Artist's Statement
Painting, like language, is a means of communication. It is not a
monologue, but a dialogue: first between the artist and the painting,
subsequently between the painting and the viewer. Consisting only of
pigment in oil on canvas, with enough thought, work, feeling and belief, a
painting can become more than the sum of its parts. The mystery of a piece
of art is its ability to reach beyond the who, what and how of its making,
to engage and challenge, to live. Beyond depiction. Beyond expression.
Beyond illusion. The effort of creating belongs to both artist and viewer.
Viewing is active. A viewer can choose not to enter into a dialogue with a
painting in the same way that we, as people, do not choose to be friends
with everyone we meet. However, once a dialogue begins, it is not static.
It changes over time, like a relationship maturing.
I begin my paintings without a clear idea of what the ending will be.
Sometimes I begin from something I am looking at, and sometimes I don't.
Either way, I do not plan in advance, but take my cues from the painting as
I work, letting it develop, inserting my ideas as they come, and looking to
nature and art history for help. I build up, destroy, and build up again.
A painting goes through what is usually an awkward, embarrassing adolescence
of trial and error. It changes many times as I search for the final form.
This process takes time. I am a quick painter, but a slow thinker. The
development of my thought is visible and contributes to surface quality; I
do not cover my tracks. In addition, I make some of my own paint by hand in
order to obtain a richness that cannot be achieved with commercial paints.
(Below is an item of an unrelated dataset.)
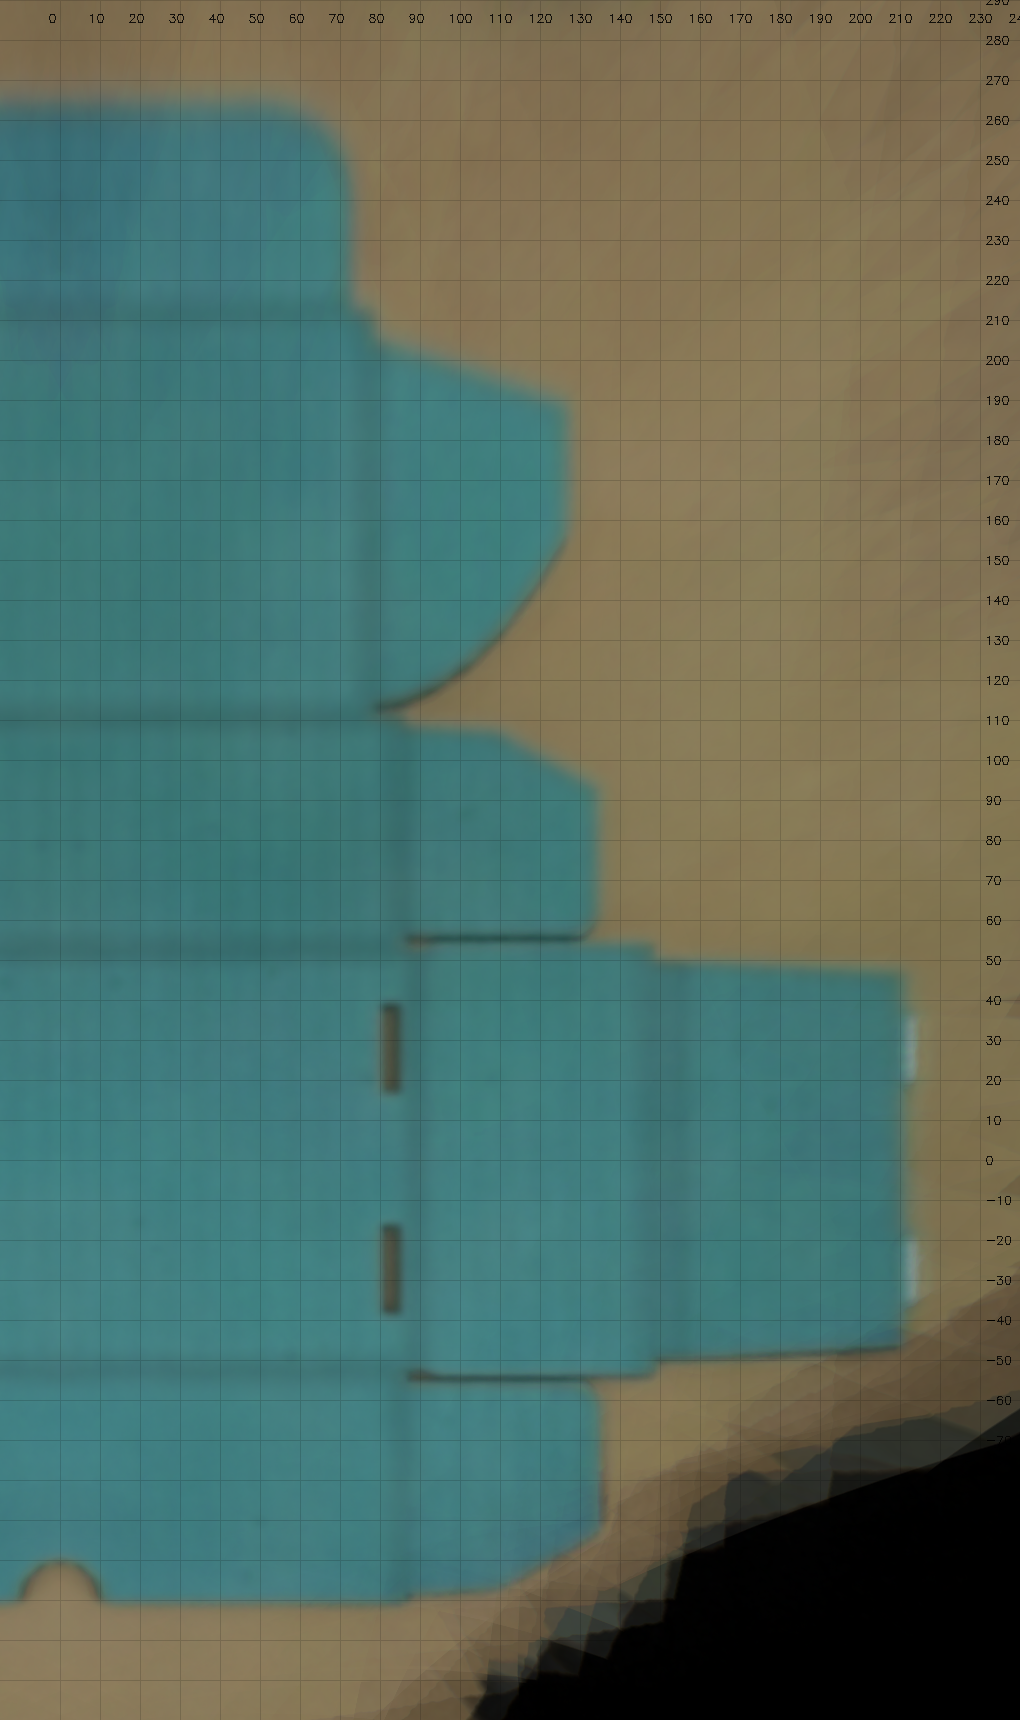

My subject matter comes from the people and places I know, but specific
content never takes precedence over the painting as a whole. I work on the
entire surface of a picture at once, not in bits. Nothing should be
superfluous; there is no concept of background. I think of all my paintings
as essentially abstract, no matter how recognizable the content, because it
is the muscles and bones of the paintings - the structure - that is most
important, not its outer appearance. When I think about structure, the
musical form of fugue comes to mind. The many strands of melody twisting
together and apart, sometimes harmonious and sometimes dissonant, remind me
of the counterpoint of drawing and color, representation and abstraction,
tonality and contrast, line and shape, flatness and volume. Putting all of
these elements together is a balancing act. The result may feel like the
give and take of partners dancing or a stand off between adversaries;
whatever the mood, I try to achieve balance without compromising complexity.
Many believe that art is a manifestation of the artist, that the work
embodies the person. The French novelist Gustave Flaubert, however, was not
one of them. Rather, he strove for his own invisibility and the supremacy
of the text. I like this idea. It underscores that the viewer's dialogue
is with the painting, not the artist. The language of painting is a visual
one. Words are not necessary. Some things must simply be seen.